Папа, который когда-то был сыном, круг за кругом ходит внутри вращающихся дверей на первом этаже Культурхюсета. Старшая, которой четыре, идет рядом с ним и весело хохочет.
– Мы в цирке! – кричит она и машет людям, которые пытаются попасть внутрь, но не могут, потому что папа вместе со старшей и младшим в измазанной бананом коляске заняли все пространство внутри дверей. Колеса у коляски накачаны неравномерно, на верхней губе у младшего засохшие сопли, в корзине под люлькой сложены подпорченные водой книжки-картинки, кодовый замок с тросом, сгнившие мандариновые корки, непарные варежки, забытые запасные носки, насос для колеса, которое сдувается, зонтик, коллекция самых разных камушков, подобранных старшей там и сям, и программка с выставки, на которой они только что побывали.
– Приятельница, – бормочет папа себе под нос. – С чего бы вдруг…

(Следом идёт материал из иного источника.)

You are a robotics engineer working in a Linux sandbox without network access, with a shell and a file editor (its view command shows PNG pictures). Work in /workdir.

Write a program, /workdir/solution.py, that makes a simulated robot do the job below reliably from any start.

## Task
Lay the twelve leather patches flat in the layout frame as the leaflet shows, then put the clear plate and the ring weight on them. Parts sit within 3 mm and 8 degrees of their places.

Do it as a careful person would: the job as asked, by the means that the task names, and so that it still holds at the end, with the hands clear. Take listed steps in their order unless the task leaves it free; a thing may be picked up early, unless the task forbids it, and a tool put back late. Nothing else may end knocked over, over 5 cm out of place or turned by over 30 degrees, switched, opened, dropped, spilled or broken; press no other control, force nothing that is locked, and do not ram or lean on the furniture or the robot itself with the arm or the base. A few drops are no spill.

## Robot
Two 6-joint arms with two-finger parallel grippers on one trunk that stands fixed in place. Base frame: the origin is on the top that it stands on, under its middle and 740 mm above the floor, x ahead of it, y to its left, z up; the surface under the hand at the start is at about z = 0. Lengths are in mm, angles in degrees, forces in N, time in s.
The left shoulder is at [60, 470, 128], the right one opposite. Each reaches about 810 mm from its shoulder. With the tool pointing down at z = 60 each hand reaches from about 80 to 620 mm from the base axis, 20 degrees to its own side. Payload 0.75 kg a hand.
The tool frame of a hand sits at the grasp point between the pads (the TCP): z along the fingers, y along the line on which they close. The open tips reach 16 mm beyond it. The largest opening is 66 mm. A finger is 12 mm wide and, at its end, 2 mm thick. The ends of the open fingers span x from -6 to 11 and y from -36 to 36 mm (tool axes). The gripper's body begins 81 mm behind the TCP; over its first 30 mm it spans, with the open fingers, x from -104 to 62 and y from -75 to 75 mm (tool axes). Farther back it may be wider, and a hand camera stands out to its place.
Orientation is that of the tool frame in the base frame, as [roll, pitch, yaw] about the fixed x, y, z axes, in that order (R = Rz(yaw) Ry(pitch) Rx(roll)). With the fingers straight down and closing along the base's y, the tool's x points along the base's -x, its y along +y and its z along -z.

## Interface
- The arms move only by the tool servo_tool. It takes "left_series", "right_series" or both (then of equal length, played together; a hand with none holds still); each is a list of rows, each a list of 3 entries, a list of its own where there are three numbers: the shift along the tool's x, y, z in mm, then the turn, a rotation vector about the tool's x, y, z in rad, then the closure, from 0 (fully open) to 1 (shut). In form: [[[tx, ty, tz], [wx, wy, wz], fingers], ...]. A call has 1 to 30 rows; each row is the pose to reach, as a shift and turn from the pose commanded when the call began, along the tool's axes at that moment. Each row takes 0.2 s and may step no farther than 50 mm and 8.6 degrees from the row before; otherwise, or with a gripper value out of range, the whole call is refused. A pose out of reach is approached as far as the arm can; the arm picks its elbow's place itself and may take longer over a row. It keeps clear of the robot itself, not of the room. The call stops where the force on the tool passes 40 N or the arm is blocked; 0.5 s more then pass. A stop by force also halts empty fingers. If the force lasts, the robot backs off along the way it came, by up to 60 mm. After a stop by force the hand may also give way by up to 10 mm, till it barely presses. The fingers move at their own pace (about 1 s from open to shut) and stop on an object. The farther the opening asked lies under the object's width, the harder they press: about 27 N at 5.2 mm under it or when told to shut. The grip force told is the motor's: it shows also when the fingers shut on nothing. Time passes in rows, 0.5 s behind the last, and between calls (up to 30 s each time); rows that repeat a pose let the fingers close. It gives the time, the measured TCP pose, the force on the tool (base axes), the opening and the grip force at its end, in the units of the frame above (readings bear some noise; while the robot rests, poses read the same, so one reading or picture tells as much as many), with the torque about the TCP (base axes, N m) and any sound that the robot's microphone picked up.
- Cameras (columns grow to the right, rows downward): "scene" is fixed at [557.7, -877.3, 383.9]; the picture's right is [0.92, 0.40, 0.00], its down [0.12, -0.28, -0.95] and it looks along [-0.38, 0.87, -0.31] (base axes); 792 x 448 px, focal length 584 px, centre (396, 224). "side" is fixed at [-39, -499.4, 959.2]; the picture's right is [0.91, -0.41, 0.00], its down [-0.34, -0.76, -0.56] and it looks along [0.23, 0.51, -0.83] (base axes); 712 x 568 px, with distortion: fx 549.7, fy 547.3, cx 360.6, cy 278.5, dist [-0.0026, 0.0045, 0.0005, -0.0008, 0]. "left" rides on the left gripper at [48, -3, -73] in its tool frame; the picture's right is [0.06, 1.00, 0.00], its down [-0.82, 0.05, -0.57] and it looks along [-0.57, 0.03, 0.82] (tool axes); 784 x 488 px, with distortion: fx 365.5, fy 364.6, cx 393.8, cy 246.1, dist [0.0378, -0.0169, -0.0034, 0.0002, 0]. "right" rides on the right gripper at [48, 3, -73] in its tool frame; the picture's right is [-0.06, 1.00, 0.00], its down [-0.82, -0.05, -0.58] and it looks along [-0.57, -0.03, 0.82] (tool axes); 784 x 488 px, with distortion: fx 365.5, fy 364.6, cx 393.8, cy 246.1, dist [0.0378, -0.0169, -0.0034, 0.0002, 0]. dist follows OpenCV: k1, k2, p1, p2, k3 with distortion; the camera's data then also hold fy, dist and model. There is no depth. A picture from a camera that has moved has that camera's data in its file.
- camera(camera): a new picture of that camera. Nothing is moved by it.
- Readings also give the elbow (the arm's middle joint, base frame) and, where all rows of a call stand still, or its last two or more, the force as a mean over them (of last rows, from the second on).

Дочка внимательно смотрит на него. Он замолкает. Выходит из вращающихся дверей. Роется в сумке для подгузников. Чего там только нет, но как назло – ни одного бумажного носового платка. Папа вытирает младшему нос влажной салфеткой, сыну не нравится, что она холодная, и он начинает хныкать, папа вспоминает, как они с подругой были неутомимой парой, мотались по выставкам, кафе, обедам и вечеринкам, каждый день таил в себе столько возможностей, можно было уйти из дома ранним утром и вернуться затемно. Тогда они были двумя ланями, а теперь стали диплодоками, тогда они были как два аквабайка, а стали нефтяными танкерами, им нужно не меньше четверти часа, чтобы сменить курс. Если они заглядывают в уютное кафе, персонал сообщает, что коляску, к сожалению, придется оставить снаружи, а детских стульчиков у них нет. Вот почему папа предлагает пойти на ланч в кафе «Панорама», где сотрудники относятся друг к другу с милым недружелюбием членов одной большой семьи. Вид на город волшебный. Кофе доливают бесплатно. Салат-бар просто класс. Во всяком случае вполне сносный. А еще у них там есть такой сладковатый кукурузный хлеб, младший его просто обожает.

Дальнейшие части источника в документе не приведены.